En despote éclairée, elle met son pouvoir au service de son Peuple, jouant tous les rôles, mais sachant s’effacer quand il le faut, par un subtil jeu de présence-absence qu’elle maîtrise depuis toujours – c’est même là son génie propre. Outre les musiciens, elle met ainsi en valeur, dans ce qui apparaît comme une œuvre d’art totale, un opéra wagnérien progressiste (dirait-on si l’on n’avait pas peur des oxymores), une armée de danseurs, de costumiers, de designers, de plasticiens, d’écrivains (les jeunes poètes Yrsa Daley-Ward et Warsan Shire) et de cinéastes, pour la plupart noirs.
Un certain kitsch malickien, mais aussi de belles trouvailles
Mais c’est précisément sur la question des cinéastes que le film bat de l’aile. Beyoncé, nous le disions, est créditée comme réalisatrice (son nom apparaît seul, en premier, au générique), et elle s’est entourée de huit co-réalisateurs pour «l’assister». Comme pour Lemonade. Sauf qu’en l’occurrence, c’était la crème des clippeurs (Mark Romanek, Jonas Akerlund, Melina Matsoukas, Kahlil Joseph…) qui en avaient signé les images pour un résultat le plus souvent somptueux. Black is king, lui, est beaucoup plus inégal.
S’y alternent un certain kitsch malickien (à la fois pour le côté plagiste crépusculaire et aérographiste cosmique), une imagerie wakandienne un brin naïve (que n’ont pas manqué d’épingler certains critiques africains), et une esthétique de péplum tantôt intimiste, tantôt grandiloquente, que n’aurait pas reniée Cecil B. DeMille s’il avait officié sur Mtv. Mais apparaissent aussi parfois de vraies belles trouvailles, comme cet hommage au grand Busby Berkeley et ses chorégraphies aquatiques, ces danses afro-futuristes qui font de l’œil à Jean-Paul Goude et Grace Jones ou encore ce clin d’œil à Holy motors et sa limousine blanche (repéré par le critique du New York Times Wesley Morris). On regrette qu’il n’y ait pas un (e) coordinateur·(trice) pour leur donner plus de cohérence, ainsi qu’un·(e) monteur·(se) pour permettre à l’œil d’en profiter.

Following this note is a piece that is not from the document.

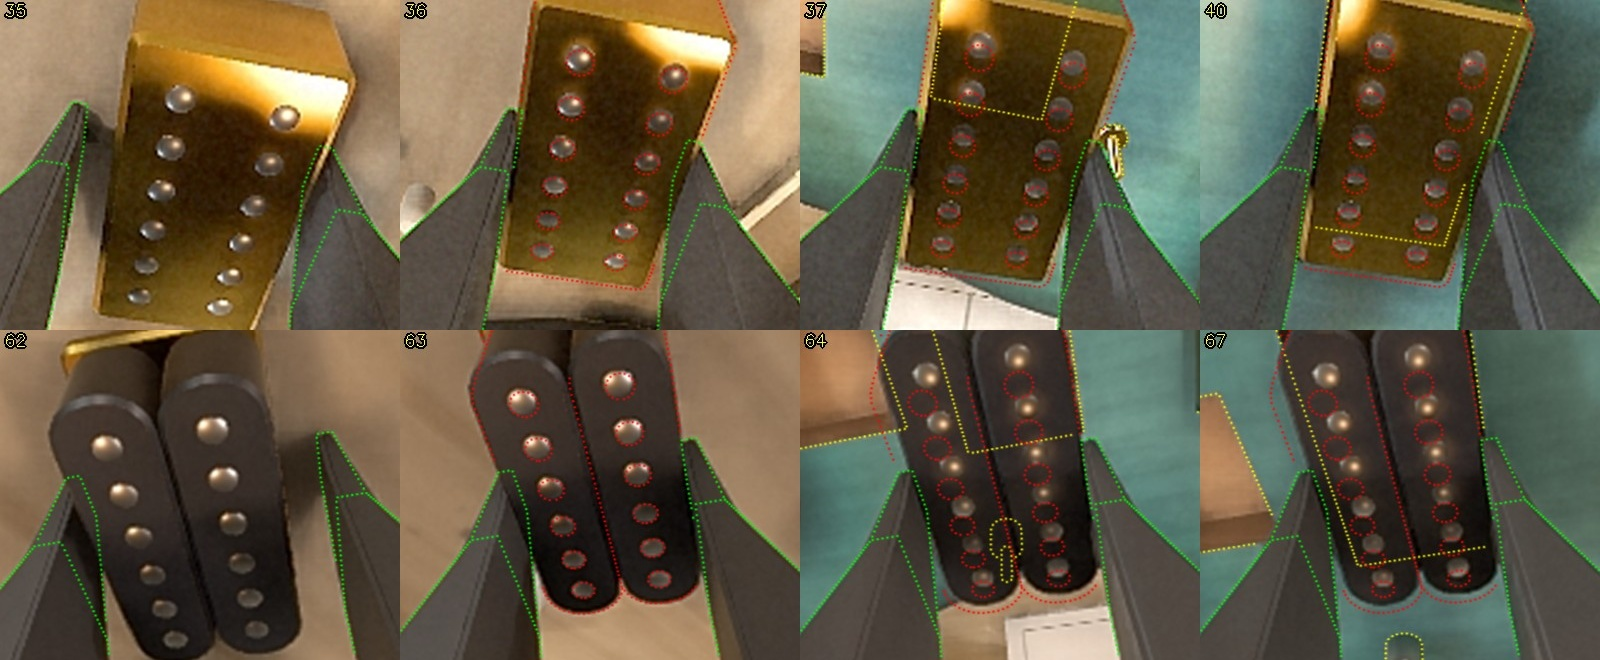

Black is king est donc un objet fascinant, marquant indéniablement de son temps, une fresque poétique et politique qui ambitionne d’embrasser tous les courants du moment dans un gigantesque flux d’images, de sons, et de corps, une œuvre qui impressionne certes, mais dont on aurait aimé qu’elle le fasse moins par K.o. que par caresse.